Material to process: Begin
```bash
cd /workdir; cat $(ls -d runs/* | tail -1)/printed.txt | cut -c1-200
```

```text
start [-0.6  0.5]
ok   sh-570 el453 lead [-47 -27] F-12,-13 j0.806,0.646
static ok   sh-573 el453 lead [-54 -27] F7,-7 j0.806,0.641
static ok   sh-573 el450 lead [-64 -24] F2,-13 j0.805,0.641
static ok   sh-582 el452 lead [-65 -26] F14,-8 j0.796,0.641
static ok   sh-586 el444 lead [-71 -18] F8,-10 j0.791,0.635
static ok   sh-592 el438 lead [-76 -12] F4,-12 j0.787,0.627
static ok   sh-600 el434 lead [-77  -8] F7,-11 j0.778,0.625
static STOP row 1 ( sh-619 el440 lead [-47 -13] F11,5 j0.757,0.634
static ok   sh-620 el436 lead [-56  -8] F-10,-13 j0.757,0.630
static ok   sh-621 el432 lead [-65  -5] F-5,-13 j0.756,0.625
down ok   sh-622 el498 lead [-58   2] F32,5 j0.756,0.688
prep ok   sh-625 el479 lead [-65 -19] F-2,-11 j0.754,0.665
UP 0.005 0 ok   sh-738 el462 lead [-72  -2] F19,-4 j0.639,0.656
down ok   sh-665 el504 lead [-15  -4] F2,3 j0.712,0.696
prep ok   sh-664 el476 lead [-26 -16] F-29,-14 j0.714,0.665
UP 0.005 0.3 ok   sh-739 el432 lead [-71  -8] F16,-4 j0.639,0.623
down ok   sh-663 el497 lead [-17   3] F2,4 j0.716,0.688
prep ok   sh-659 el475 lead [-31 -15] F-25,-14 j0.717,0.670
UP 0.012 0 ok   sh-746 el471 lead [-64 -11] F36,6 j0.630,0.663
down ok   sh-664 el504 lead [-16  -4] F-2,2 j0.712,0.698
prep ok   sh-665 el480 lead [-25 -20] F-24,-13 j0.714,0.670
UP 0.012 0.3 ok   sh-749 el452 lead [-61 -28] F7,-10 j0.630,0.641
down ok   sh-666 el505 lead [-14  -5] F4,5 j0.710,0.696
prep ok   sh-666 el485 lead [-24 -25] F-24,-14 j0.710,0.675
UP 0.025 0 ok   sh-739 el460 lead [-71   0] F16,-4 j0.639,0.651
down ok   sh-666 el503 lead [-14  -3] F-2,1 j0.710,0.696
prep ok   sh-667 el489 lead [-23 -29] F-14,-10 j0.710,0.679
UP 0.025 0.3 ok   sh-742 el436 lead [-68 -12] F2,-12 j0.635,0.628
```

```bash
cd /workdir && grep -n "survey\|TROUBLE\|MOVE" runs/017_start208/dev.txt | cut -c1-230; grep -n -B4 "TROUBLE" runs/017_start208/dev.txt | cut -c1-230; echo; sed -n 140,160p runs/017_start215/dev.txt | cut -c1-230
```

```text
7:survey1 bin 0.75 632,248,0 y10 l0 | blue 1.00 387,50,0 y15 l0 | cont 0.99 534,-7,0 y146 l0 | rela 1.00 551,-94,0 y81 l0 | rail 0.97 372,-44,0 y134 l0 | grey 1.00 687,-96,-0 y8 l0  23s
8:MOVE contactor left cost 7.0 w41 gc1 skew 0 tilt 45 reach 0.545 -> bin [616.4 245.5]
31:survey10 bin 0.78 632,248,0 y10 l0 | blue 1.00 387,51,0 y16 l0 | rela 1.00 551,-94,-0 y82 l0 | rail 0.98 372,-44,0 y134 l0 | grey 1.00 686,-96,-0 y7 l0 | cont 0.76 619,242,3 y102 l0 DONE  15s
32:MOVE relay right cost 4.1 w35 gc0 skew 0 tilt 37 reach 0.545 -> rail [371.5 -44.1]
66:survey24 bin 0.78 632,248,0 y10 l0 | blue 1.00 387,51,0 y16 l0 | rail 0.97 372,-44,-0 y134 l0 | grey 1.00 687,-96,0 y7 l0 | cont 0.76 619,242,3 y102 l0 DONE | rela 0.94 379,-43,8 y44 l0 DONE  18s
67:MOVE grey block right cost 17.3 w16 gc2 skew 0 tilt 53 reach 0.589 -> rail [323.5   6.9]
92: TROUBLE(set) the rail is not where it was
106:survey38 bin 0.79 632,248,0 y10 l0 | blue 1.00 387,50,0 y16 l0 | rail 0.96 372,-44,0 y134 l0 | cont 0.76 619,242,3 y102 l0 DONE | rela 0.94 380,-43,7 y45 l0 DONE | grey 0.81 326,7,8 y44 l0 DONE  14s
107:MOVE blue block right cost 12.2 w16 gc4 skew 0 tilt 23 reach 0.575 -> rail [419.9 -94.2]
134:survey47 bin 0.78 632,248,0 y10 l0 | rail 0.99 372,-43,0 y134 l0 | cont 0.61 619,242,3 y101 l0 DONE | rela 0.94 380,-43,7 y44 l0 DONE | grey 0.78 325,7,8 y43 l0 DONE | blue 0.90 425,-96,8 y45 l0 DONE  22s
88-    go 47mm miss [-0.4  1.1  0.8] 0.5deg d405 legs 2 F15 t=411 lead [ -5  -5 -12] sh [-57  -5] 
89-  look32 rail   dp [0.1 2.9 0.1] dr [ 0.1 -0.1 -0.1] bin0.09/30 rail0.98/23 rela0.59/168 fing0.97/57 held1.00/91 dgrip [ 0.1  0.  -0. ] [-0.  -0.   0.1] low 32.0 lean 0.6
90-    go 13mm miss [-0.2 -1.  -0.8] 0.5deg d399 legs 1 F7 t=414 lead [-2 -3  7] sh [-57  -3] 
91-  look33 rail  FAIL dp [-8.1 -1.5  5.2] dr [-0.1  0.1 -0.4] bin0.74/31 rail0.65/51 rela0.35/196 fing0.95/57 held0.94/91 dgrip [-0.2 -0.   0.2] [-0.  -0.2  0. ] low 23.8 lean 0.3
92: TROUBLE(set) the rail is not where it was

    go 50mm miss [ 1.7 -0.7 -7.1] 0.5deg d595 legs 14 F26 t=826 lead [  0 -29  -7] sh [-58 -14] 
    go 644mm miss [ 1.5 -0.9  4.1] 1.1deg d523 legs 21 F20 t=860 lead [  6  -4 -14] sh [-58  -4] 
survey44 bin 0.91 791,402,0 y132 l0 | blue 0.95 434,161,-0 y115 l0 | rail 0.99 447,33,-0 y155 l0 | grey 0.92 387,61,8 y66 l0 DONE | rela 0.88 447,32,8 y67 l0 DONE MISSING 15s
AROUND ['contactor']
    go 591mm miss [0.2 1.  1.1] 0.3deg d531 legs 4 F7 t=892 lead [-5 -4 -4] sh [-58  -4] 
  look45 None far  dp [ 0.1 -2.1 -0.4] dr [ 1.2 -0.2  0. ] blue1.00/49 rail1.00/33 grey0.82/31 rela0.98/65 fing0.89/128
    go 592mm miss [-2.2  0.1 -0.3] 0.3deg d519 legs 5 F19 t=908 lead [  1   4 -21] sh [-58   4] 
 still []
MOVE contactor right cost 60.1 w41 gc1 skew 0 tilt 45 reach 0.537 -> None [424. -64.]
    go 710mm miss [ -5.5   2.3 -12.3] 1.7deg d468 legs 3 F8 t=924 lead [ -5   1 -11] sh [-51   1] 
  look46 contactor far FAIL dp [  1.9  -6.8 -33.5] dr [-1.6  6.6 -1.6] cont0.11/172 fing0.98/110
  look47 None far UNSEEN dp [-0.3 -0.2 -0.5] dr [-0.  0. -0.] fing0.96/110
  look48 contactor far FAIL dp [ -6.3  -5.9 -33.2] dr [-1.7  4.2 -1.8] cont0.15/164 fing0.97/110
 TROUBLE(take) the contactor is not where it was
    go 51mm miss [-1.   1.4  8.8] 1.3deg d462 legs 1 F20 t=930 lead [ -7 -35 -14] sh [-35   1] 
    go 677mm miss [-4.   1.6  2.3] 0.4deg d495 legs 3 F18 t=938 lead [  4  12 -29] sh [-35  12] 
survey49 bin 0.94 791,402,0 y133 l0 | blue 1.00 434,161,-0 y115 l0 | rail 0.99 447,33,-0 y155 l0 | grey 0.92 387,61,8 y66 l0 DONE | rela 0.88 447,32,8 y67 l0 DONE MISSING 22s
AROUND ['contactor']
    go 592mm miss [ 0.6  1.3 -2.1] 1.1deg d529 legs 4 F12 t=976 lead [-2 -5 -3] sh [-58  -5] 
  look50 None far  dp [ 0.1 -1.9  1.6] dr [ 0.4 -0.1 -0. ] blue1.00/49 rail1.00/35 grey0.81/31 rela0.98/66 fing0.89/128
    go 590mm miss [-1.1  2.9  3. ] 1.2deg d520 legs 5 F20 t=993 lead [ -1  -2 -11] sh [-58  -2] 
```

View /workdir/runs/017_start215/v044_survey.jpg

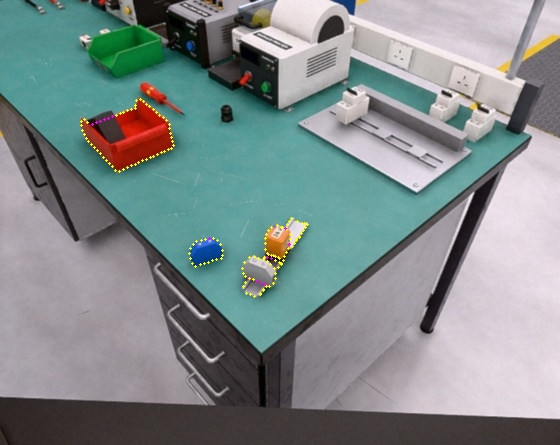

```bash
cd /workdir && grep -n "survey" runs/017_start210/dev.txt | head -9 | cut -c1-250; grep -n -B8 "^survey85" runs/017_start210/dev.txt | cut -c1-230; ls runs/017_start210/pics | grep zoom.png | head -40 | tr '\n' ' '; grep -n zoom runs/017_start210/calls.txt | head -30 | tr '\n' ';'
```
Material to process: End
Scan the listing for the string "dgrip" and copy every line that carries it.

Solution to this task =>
89-  look32 rail   dp [0.1 2.9 0.1] dr [ 0.1 -0.1 -0.1] bin0.09/30 rail0.98/23 rela0.59/168 fing0.97/57 held1.00/91 dgrip [ 0.1  0.  -0. ] [-0.  -0.   0.1] low 32.0 lean 0.6
91-  look33 rail  FAIL dp [-8.1 -1.5  5.2] dr [-0.1  0.1 -0.4] bin0.74/31 rail0.65/51 rela0.35/196 fing0.95/57 held0.94/91 dgrip [-0.2 -0.   0.2] [-0.  -0.2  0. ] low 23.8 lean 0.3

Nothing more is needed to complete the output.